Metadata-Version: 2.4
Name: menlo-robot-sdk
Version: 0.2.2
Summary: Python client for the Menlo Robot Control Service (RCS) control plane.
License: MIT
Requires-Python: >=3.12
Requires-Dist: httpx<1,>=0.28
Requires-Dist: pydantic<3,>=2.9
Provides-Extra: livekit
Requires-Dist: livekit<1,>=0.18; extra == 'livekit'
Provides-Extra: menlo-rcs-types
Requires-Dist: menlo-rcs-types; extra == 'menlo-rcs-types'
Description-Content-Type: text/markdown

# menlo-robot-sdk

Python client for the Menlo Robot Control Service (RCS): robot CRUD, session lifecycle, and runtime skill calls through RCS.

> Alpha: this package is in active development and may introduce breaking API changes between minor versions.

## Install

```bash
uv add menlo-robot-sdk
```

The base package covers the RCS HTTP control plane. Runtime skills, state, and camera capture use LiveKit SFU RPC (`runtime.*`) when `join_livekit=True`. Install the LiveKit extra for that path:

```bash
uv add "menlo-robot-sdk[livekit]"
```

## Configure

Local development against RCS uses an unsigned development identity:

```python
from menlo_robot_sdk import DevIdentity, MenloSettings

settings = MenloSettings(
    rcs_url="http://localhost:8002",
    identity=DevIdentity(
        sub="user_dev",
        organization_id="org_dev",
        team_id="team_dev",
    ).to_header(),
)
```

You can also load settings from environment variables:

```bash
export MENLO_RCS_URL=http://localhost:8002
export MENLO_IDENTITY='{"sub":"user_dev","organization_id":"org_dev","team_id":"team_dev","roles":[],"scopes":[]}'
```

Alternatively set `MENLO_API_KEY` (an `sk_live_…` key from the console) and point `MENLO_RCS_URL` at the platform-auth edge (`https://platform-auth.menlo.ai/rcs`) — no identity needed; the edge mints it.

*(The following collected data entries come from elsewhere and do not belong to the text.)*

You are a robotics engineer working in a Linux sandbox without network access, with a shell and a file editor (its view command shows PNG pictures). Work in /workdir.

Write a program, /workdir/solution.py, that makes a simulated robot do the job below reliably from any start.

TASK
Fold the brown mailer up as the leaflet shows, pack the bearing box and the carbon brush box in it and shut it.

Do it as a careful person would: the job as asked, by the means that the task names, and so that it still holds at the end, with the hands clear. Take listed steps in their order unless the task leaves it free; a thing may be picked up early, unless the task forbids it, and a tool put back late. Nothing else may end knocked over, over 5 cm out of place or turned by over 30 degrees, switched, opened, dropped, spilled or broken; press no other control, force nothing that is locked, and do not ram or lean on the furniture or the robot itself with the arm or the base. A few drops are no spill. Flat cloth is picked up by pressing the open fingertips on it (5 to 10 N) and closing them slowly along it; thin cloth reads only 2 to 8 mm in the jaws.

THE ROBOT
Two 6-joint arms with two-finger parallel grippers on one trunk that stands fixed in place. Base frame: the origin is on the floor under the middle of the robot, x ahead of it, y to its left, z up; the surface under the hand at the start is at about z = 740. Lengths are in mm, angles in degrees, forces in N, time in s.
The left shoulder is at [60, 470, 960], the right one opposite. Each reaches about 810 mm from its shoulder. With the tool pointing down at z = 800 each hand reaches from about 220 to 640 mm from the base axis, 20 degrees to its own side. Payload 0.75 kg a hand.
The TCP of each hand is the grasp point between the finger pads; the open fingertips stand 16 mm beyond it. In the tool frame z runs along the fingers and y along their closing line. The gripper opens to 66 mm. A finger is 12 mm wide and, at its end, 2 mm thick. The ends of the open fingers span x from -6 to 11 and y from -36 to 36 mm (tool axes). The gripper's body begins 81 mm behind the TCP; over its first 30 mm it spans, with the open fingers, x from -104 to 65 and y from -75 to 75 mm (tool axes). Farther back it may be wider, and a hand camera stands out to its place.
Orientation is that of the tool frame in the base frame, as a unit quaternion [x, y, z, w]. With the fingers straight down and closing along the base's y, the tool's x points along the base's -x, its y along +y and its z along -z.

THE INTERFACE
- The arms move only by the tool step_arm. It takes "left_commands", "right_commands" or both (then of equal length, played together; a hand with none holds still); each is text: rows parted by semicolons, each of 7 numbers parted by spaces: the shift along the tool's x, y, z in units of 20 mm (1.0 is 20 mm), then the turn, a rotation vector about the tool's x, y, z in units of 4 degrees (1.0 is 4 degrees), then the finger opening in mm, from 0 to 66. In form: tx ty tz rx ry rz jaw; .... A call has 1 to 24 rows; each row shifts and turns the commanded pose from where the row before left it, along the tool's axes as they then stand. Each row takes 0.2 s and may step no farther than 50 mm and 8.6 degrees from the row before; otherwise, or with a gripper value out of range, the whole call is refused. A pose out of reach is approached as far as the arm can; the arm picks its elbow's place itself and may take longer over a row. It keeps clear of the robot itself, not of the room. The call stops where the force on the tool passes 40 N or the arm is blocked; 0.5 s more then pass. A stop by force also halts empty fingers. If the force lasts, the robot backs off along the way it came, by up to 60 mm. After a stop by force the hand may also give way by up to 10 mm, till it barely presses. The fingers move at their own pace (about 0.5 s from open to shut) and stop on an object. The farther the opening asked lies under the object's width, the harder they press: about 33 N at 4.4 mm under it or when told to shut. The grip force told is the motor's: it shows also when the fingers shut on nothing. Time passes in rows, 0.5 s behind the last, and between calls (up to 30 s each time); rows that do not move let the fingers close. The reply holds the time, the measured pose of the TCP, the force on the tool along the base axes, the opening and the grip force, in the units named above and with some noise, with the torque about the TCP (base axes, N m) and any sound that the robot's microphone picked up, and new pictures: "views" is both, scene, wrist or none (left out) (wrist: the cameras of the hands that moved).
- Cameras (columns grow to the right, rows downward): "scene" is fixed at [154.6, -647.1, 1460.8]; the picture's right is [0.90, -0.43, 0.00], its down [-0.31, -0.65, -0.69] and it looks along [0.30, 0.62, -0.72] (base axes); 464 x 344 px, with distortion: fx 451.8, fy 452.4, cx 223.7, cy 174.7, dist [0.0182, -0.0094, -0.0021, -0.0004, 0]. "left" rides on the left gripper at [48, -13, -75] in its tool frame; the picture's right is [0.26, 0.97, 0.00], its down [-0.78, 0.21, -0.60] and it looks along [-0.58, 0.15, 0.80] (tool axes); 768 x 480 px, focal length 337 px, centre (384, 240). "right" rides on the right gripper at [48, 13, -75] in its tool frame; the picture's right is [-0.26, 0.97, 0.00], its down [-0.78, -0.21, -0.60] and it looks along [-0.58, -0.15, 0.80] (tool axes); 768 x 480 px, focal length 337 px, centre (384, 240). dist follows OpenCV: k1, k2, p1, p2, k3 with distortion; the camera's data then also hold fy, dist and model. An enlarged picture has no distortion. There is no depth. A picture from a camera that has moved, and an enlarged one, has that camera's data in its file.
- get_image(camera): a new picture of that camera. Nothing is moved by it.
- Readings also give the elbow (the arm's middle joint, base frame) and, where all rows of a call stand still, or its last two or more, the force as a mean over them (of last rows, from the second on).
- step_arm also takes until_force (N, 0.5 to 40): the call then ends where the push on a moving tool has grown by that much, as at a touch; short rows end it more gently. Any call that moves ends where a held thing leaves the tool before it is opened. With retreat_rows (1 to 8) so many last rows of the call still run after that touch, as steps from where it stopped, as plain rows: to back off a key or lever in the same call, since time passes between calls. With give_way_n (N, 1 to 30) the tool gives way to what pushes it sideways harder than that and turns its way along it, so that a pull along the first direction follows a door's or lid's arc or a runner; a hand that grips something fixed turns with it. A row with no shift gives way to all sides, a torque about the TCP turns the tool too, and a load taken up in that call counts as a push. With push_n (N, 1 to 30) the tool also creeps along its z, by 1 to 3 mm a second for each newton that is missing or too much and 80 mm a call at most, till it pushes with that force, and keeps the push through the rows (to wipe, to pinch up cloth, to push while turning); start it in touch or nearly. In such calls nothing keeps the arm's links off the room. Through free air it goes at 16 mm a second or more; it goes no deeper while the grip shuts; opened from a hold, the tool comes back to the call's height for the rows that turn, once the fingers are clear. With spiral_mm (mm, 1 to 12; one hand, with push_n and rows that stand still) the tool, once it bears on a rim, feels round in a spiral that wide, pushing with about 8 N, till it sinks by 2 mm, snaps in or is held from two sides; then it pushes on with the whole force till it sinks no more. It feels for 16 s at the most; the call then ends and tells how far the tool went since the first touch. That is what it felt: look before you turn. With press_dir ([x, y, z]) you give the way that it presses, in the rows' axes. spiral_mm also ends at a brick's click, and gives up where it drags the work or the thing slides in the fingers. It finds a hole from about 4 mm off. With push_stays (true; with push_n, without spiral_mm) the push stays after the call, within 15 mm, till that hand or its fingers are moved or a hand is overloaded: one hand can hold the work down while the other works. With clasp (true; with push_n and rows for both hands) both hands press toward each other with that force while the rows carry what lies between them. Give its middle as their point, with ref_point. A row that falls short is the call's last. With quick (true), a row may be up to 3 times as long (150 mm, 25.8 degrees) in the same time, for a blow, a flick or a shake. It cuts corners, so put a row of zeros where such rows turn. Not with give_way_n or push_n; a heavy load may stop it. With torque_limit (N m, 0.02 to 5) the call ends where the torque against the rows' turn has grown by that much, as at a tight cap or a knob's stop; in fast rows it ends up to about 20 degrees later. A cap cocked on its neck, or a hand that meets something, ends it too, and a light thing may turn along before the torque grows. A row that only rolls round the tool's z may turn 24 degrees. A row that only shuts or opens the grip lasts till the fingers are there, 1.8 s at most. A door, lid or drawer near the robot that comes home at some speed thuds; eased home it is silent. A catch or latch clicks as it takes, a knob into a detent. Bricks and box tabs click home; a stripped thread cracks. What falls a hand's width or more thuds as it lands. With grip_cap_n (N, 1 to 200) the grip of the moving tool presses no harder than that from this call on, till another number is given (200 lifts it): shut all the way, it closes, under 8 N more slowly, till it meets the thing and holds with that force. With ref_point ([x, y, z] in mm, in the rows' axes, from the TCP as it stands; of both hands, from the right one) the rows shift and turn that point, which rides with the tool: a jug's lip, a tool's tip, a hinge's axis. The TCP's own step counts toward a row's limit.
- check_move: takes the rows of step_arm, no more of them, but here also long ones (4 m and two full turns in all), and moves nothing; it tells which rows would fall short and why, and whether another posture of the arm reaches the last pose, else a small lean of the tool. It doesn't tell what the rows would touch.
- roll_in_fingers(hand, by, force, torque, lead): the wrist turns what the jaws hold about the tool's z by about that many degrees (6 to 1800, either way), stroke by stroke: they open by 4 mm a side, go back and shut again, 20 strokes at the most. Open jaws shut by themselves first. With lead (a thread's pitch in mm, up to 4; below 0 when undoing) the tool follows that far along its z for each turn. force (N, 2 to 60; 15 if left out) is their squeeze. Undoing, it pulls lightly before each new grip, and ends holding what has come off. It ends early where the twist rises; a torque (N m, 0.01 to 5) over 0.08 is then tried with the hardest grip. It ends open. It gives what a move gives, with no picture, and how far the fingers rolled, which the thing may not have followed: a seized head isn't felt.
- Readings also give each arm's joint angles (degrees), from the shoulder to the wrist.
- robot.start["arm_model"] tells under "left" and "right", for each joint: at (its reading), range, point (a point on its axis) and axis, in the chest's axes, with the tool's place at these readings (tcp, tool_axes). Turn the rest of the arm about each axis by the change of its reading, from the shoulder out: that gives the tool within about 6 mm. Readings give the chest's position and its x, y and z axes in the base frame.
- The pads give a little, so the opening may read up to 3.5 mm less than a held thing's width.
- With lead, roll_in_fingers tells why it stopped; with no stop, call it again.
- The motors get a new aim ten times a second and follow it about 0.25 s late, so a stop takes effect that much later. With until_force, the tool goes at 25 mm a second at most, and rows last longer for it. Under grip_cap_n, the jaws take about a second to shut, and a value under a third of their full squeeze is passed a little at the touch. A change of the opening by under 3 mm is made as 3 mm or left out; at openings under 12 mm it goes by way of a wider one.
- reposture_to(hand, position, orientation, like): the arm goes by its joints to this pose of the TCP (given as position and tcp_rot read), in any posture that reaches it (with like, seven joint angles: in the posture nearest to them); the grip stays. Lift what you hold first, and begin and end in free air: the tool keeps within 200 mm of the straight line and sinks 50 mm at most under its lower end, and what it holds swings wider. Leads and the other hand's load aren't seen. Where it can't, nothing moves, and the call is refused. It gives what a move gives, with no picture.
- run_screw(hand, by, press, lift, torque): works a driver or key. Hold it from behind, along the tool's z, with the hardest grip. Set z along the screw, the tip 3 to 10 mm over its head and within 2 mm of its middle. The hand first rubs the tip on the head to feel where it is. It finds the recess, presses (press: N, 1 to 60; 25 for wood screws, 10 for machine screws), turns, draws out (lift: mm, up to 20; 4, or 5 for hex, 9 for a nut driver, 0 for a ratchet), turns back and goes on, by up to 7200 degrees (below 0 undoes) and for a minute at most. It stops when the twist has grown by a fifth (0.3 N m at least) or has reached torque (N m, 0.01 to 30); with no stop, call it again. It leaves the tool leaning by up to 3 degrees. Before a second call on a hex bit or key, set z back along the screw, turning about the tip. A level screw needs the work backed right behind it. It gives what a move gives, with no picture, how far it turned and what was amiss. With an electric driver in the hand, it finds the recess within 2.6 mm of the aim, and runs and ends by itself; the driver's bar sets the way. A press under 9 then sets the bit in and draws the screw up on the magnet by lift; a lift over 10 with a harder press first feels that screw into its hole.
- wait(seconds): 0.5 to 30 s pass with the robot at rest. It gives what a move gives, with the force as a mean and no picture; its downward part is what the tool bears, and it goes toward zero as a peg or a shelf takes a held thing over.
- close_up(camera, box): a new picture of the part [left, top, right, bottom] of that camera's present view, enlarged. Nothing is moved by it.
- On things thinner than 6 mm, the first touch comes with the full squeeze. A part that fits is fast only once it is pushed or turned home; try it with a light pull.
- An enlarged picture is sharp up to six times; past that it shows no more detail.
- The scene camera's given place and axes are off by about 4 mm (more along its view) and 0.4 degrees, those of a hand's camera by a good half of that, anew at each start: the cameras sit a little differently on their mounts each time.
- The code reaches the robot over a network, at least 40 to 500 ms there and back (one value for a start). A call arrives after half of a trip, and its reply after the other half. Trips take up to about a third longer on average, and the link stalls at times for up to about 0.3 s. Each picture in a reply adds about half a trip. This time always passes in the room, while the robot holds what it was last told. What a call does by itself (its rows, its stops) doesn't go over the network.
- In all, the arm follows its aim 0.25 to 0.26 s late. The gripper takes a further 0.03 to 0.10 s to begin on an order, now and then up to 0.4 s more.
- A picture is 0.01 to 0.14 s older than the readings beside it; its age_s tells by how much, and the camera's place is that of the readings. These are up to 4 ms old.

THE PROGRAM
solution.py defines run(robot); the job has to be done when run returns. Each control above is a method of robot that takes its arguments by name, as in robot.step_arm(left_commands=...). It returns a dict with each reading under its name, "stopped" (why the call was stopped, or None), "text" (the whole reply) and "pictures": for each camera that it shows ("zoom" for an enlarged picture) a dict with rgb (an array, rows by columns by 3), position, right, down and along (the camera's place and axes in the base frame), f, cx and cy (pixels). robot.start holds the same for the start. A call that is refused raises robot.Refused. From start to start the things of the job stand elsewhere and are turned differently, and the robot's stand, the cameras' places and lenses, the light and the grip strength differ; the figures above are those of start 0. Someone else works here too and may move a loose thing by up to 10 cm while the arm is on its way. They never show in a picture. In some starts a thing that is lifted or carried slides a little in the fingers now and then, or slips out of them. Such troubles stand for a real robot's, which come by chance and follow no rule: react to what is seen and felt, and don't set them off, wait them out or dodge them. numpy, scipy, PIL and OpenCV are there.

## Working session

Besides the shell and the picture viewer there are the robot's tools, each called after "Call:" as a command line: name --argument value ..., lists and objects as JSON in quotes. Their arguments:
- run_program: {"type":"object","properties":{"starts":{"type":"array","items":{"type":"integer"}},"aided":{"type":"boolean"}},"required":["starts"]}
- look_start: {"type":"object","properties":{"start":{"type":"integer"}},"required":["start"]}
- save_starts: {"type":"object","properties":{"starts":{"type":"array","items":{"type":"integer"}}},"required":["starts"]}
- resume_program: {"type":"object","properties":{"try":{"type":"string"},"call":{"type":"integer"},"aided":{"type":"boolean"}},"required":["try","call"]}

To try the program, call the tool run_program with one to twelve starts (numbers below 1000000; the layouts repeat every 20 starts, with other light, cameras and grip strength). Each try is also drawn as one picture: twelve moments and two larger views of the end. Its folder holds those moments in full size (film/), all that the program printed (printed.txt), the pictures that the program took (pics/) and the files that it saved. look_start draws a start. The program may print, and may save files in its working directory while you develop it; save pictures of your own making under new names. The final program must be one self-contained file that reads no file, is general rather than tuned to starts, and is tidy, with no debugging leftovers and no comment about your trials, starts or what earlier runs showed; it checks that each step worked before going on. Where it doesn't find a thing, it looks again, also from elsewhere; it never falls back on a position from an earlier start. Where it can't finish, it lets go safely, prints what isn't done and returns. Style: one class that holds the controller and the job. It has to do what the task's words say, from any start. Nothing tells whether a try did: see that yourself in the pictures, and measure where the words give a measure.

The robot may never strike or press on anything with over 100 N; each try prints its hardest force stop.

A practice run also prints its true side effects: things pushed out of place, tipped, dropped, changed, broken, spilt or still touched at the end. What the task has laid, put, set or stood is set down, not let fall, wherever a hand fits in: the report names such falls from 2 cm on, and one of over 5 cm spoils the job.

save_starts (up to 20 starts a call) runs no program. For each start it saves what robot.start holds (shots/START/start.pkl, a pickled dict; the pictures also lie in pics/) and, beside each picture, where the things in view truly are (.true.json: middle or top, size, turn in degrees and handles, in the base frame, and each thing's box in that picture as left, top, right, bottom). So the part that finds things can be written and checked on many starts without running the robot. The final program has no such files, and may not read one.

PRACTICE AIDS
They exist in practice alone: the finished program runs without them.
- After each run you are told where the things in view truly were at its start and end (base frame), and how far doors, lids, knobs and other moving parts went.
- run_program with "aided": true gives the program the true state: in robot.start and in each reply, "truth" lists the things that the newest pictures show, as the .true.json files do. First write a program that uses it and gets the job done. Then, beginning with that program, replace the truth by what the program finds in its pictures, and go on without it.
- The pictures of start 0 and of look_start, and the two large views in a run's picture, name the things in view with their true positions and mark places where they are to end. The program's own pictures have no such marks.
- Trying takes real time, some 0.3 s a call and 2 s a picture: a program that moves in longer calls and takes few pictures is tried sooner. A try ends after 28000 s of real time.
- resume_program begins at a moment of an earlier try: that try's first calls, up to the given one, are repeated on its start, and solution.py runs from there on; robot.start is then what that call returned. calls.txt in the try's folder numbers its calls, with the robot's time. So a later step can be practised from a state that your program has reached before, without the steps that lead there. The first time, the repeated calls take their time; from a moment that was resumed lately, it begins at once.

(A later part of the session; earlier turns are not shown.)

Full per-function API reference (generated, agent-readable) ships **inside the package** — after install:

```bash
python -c "import menlo_robot_sdk, pathlib; print(pathlib.Path(menlo_robot_sdk.__file__).parent / 'llms-full.txt')"
```

## Quick Example

```python
import asyncio

from menlo_robot_sdk import AsyncClient, ConnectCallbacks, DevIdentity, MenloSettings, connect


async def main() -> None:
    settings = MenloSettings(
        rcs_url="http://localhost:8002",
        identity=DevIdentity(
            sub="user_dev",
            organization_id="org_dev",
            team_id="team_dev",
        ).to_header(),
    )

    events = []

    def on_action_result(event) -> None:
        events.append(event)

    async with AsyncClient(settings=settings) as client:
        created = await client.robots.create(name="sdk-demo", model="asimov-v0")
        session = None
        try:
            session = await connect(
                client,
                created.robot.id,
                worker_names=["sim-worker"],
                join_livekit=False,
                callbacks=ConnectCallbacks(on_action_result=on_action_result),
            )

            skills = await session.discover_skills()
            status = await session.state.get("robot_status")
            # On-demand JPEG from rcw (requires join_livekit=True and a viewer in the room):
            # jpeg = await session.get_vision("pov")
            result = await session.invoke(
                "set_velocity",
                {"wz": 0.8, "duration_s": 2.0},
            )

            print([skill.name for skill in skills], status.runtime.status, result.status)
        finally:
            if session is not None:
                await session.disconnect()
            await client.robots.delete(created.robot.id)


asyncio.run(main())
```

The runtime skill calls above require a running local RCS stack and browser viewer.